Monday, December 17, 2018

碧空1395 MOON WALK313(壁に写るコミュニストの影、婚姻色としての赤い細胞)

1395 MOON WALK313(壁に写るコミュニストの影、婚姻色としての赤い細胞)  種の夢が蛆も同然に「私」に到来する葛藤の戦慄から傍視していられる装置が昭和天皇であるように、Big Ben の大音聲は、誰と入れ替わっているのか分からないDraculaの潜伏の、その戦慄を度忘れしていられる装置であると同時に、倫敦の喧噪や濃霧を集約した、その過冷却状態の世界の終わりに感じて、蛆も同然の倫敦市民がBig Ben の咆哮に一気に膨れ上がって一気に収縮するヴィクトリア朝的な力の眩暈と殺到を誘発する。  一体「ラ・カテドラル」(M.V.Llosa )が集約した混乱のペルーに、コミュニストはいるのか。党は存在するのか。それは何処にいて、どういう姿をして、どのように現われるのか。

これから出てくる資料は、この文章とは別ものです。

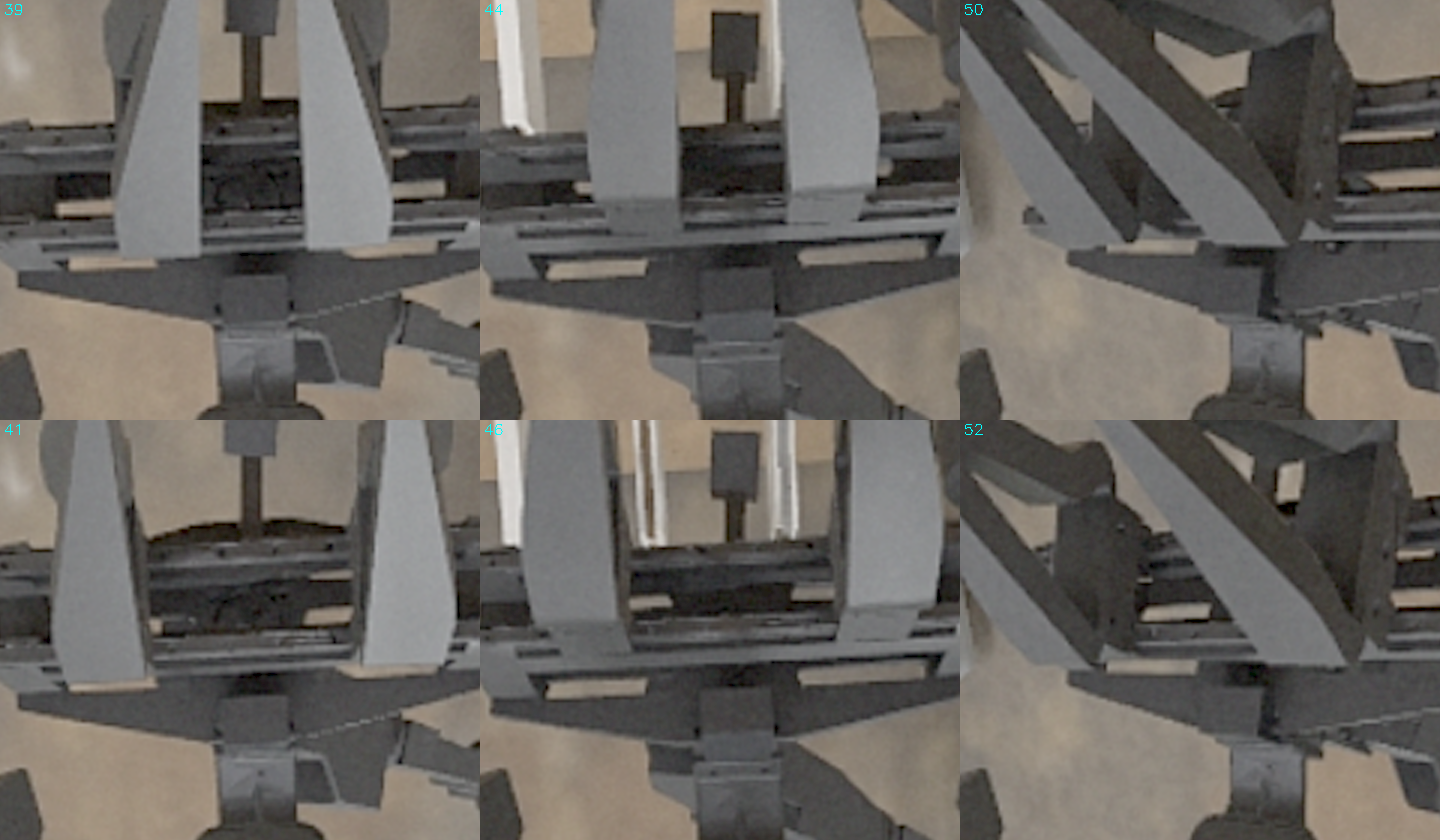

徐々にか、いきなりか、壁に写るコミュニストの影は秘密警察の姿をしてはいないのか。コミュニストであることを暴らさまに証明する試煉は、そうではないとは逆らえなくする神秘なのか、それともそうではないとは打ち消し難くする密告や拷問なのか。  それは、Messiah やDracula の発見のように、のぞくように、壁に異類の影を写しているのを覗き見るように誘惑する。この誘惑は、個が全体を代表すると世界は終わるのだから、半陰陽が解離しないように誘惑するか、半陰陽が解離するように誘惑するかであるが、コミュニズムや、その理論武装や非合法活動といった興奮が(石斑魚がアカハラになるように)婚姻色になってしまうのは、半陰陽が解離して現在が過冷却状態で広がるように誘惑されたのである。